= Abandoned and Blighted Property Conservatorship Act =

The Abandoned and Blighted Property Conservatorship Act (Act 135) is a Pennsylvania law that enables nonprofits and individuals to petition a court to be appointed “conservators” of properties they allege to be blighted and abandoned.

==Background on Act 135==

The Pennsylvania legislature passed Act 135 in 2008. The act established property conservatorship as a mechanism to address blight. The act was designed to provide community members with standing to petition for the right to rehabilitate and take ownership of abandoned properties.

===2014 Amendment===
Pennsylvania legislators amended the legislation in October 2014. Representative John Taylor
introduced the amendments, arguing that they would make conservatorship more attractive to private developers.

==Provisions==
Under the law, in order for the court to appoint a conservator, the petitioner must show that all of the following apply as of the date of filing:

- The building has not been legally occupied for at least the previous 12 months.
- The owner fails to present compelling evidence that he has actively marketed the property during the preceding 60-day period and made a good faith effort to sell the property at a price which reflects the circumstances and market conditions.
- The property is not subject to a pending foreclosure action by an individual or nongovernmental entity.
- The current owner fails to present sufficient evidence that he has acquired the property within the preceding six months. The evidence shall not include instances where the prior owner is a member of the immediate family of the current owner, unless the transfer of title results from the death of the prior owner, or where the current or prior owner is a corporation, partnership or other entity in which either owner or the immediate family of either owner has an interest in excess of 5%.

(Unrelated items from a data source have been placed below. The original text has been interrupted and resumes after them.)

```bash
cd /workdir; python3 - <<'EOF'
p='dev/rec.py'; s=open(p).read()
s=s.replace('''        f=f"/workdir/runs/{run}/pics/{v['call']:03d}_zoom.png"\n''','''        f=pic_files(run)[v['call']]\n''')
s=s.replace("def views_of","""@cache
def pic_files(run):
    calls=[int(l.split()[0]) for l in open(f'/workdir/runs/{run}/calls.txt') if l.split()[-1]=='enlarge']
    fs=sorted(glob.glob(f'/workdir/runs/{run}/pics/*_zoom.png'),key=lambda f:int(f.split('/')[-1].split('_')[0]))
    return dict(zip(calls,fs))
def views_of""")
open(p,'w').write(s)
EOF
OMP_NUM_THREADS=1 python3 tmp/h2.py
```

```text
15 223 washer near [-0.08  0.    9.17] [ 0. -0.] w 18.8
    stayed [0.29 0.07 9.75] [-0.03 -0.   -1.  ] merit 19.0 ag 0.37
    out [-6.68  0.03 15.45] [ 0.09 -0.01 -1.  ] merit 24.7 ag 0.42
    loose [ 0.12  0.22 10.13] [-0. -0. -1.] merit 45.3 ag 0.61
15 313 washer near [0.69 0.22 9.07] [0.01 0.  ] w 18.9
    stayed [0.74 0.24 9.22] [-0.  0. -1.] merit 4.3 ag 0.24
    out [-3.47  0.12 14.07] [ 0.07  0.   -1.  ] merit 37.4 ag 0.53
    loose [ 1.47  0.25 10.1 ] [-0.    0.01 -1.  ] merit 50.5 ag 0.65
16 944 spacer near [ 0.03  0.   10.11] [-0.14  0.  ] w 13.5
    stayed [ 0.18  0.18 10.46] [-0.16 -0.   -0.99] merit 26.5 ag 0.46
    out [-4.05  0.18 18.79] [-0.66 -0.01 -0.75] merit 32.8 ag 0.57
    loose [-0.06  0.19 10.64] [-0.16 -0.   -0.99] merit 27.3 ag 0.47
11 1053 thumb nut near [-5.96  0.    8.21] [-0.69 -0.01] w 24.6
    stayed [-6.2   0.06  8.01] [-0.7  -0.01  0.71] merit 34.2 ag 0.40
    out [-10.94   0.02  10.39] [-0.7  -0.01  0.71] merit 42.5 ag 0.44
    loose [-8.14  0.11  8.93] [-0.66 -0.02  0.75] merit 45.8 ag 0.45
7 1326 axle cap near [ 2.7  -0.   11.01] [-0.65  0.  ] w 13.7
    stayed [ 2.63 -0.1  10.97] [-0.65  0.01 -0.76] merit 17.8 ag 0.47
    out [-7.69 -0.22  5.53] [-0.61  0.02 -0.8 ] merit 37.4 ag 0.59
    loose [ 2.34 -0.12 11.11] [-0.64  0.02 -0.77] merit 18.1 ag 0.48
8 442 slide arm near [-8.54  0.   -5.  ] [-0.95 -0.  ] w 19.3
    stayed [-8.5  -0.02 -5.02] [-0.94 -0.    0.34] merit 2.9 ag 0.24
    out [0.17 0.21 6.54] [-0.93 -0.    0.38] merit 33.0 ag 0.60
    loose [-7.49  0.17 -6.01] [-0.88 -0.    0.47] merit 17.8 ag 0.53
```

==Unintended consequences==
A study carried out by the Advocacy for Racial and Civil Justice Clinic at the University of Pennsylvania's school of law found that Act 135 petitions were "disproportionately filed in communities vulnerable to gentrification" and "disproportionately filed against Asian-American ... and to a lesser degree Black respondents."

A series of articles appearing in the Philadelphia Inquirer described how people at risk of displacement in challenging circumstances had lost their houses to conservatorships.